Mr. Chase said he had prepared it, as well as circumstances would permit; and submitted the following motion:

“Samuel Chase moves for permission to read his answer, by himself and his counsel, at the bar of this honorable Court.”

The President asked him if it was the answer on which he meant to rely? to which he replied in the affirmative.

The motion being agreed to by a vote of the Senate, Mr. Chase commenced the reading of his answer, (in which he was assisted by Messrs. Harper and Hopkinson,) as follows:[21]

This respondent, in his proper person, comes into the said Court, and protesting that there is no high crime or misdemeanor particularly alleged in the said articles of impeachment, to which he is, or can be bound by law to make answer; and saving to himself now, and at all times hereafter, all benefit of exception to the insufficiency of the said articles, and each of them, and to the defects therein appearing in point of law, or otherwise; and protesting also, that he ought not to be injured in any manner, by any words, or by any want of form in this his answer; he submits the following facts and observations by way of answer to the said articles.

The first article relates to his supposed misconduct in the trial of John Fries, for treason, before the circuit court of the United States at Philadelphia, in April and May, 1800; and alleges that he presided at that trial, and that, “unmindful of the solemn duties of his office, and contrary to the sacred obligation by which he stood bound to discharge them faithfully and impartially, and without respect to persons,” he did then, “in his judicial capacity, conduct himself in a manner highly arbitrary, oppressive, and unjust.”

This general accusation, too vague in itself for reply, is supported by three specific charges of misconduct:

1st. “In delivering an opinion, in writing, on the question of law, on the construction of which the defence of the accused materially depended:” which opinion, it is alleged, tended to prejudice the minds of the jury against the case of the said John Fries, the prisoner, before counsel had been heard in his favor.

2d. “In restricting the counsel for the said John Fries, from recurring to such English authorities as they believed apposite; or from citing certain statutes of the United States which they deemed illustrative of the positions, upon which they intended to rest the defence of their client.”

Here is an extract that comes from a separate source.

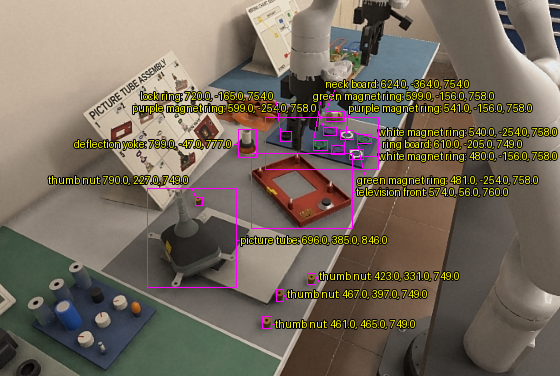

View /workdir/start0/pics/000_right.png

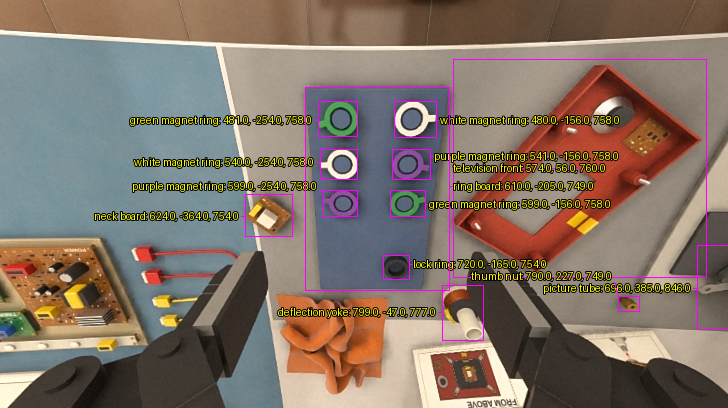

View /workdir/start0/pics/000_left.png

3d. “In debarring the prisoner from his constitutional privilege of addressing the jury (through his counsel) on the law, as well as on the fact, which was to determine his guilt or innocence, and at the same time endeavoring to wrest from the jury their indisputable right to hear argument, and determine upon the question of law, as well as the question of fact, involved in the verdict which they were required to give.”